I was at the checkout, though, and had everything I needed, so I started putting on my stuff from the cart for the cashier to scan. More bending over, definitely not what I needed, but there was no helping it. I put my stuff back in the cart after the scanning, then payed and went to pack my stuff in some bags, when a third wave hit me and I knew there probably was no stopping it this time.

I clamped my ass shut again, but that didn’t help. A little spurt escaped and that only made it worse. I tried to press my ass against the surface of the designated packing area, but that didn’t help at all and another small spurt escaped. Also, I was in full view of quite a few people, so I felt really embarrassed immediately. I threw my backpack in the cart with the not yet packed groceries and rushed over to the toilets. On the way another small spurt escaped. By now I feared there would already be a visible spot on the seat of my jeans, but I tried to ignore that feeling

I parked my cart outside of the restrooms, got someone to unlock the door for me and hurried inside. I pulled down my pants as fast as I could and sat down ready to unleash the fury of my bowels… but apart from a small spurt nothing happened at first. Again, all I could think was: great, I gotta go but nothing’s coming. So while I was pushing to get the actual shit out that gave me time to inspect the damage done to my boxer briefs. I just hoped it wasn’t too badly stained.

To my surprise (except for the wetness), there was no visible stain or any sign of shit at all. Lady Luck was my friend, after all. Those few spurts I felt escape must’ve been just liquid my boxer briefs were able to absorb. I was relieved and concentrated on the task at hand and after a few more pushes two or three blasts of liquid shit and farts blew out of my ass, and I was feeling well again. Now I’d be fine for the walk home.
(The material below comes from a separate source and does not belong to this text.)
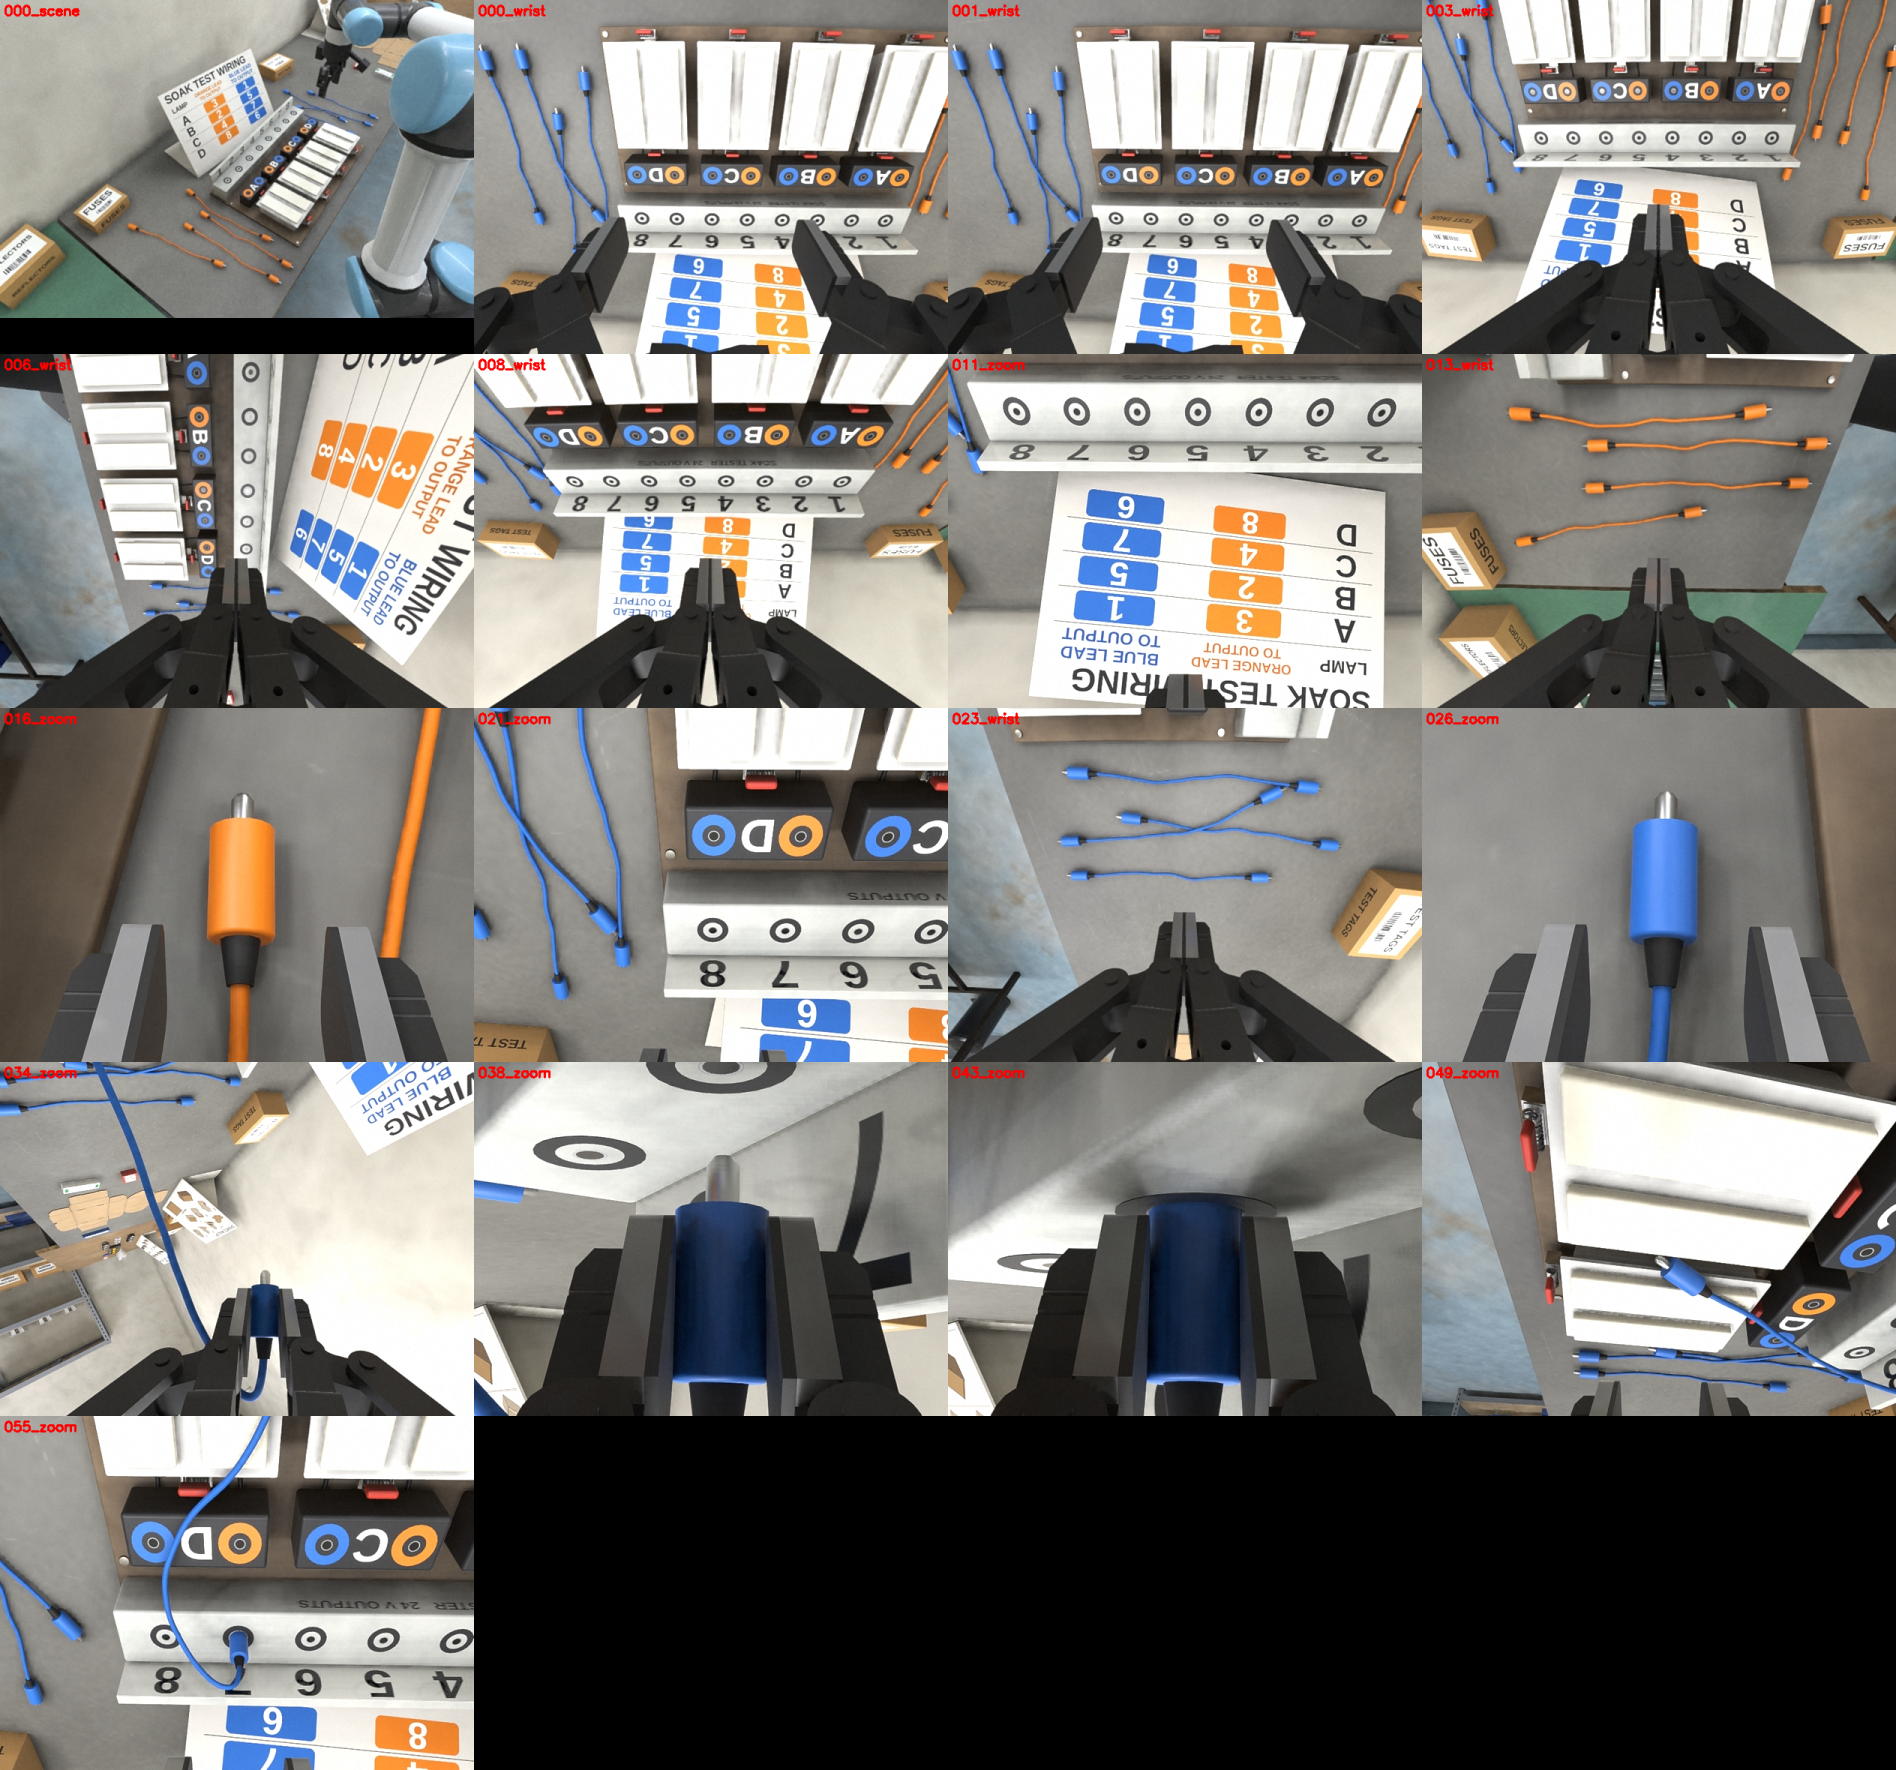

I got some toilet paper, and just wanted to wipe when suddenly… the automatic lights went out and I sat there with a messy ass in total darkness. How much bad luck can a guy have on a single day? Well, I tried my best to wipe in the darkness, so I wouldn’t drip all over the floor and my clothes around my ankles and then stood up, opened the door and got the lights back on. I wiped one more time but was good to go, so I pulled up my pants, washed my hands and left the toilets.

Closing words:
Now THAT was one hell of an experience for me. It definitely wasn’t the first time I had the urge to take a dump while I was grocery shopping throughout 2015 (mind you, I hadn’t shit on those days so I knew I was full), but I always managed to get my bowels under control and go home. It was mostly on the home stretch that I was getting really desperate, so much that one time I just had enough time to jump in the shower and pull my shorts off when a mushy shit just shot out of my ass.

As much as I enjoy shitting myself from now and again, stuff like that is definitely not for me. Maybe if I had worn a diaper (which I do ever so often), that would have been different, but like I said I wasn’t even prepared for it to happen today. And I’m not at all into humiliating myself in front of people. Especially, if I go there to do my shopping every week.

On another note:
I have recorded the dump I took before I went out today, so if I get around to editing it, I might upload it later today.
I still have over 10 videos on my computer of dumps (and probably some other stuff) I took this year, I just haven’t had the motivation to edit and upload those, either. So, if you wanna see them, leave me a quick comment on here or send me a PM or something.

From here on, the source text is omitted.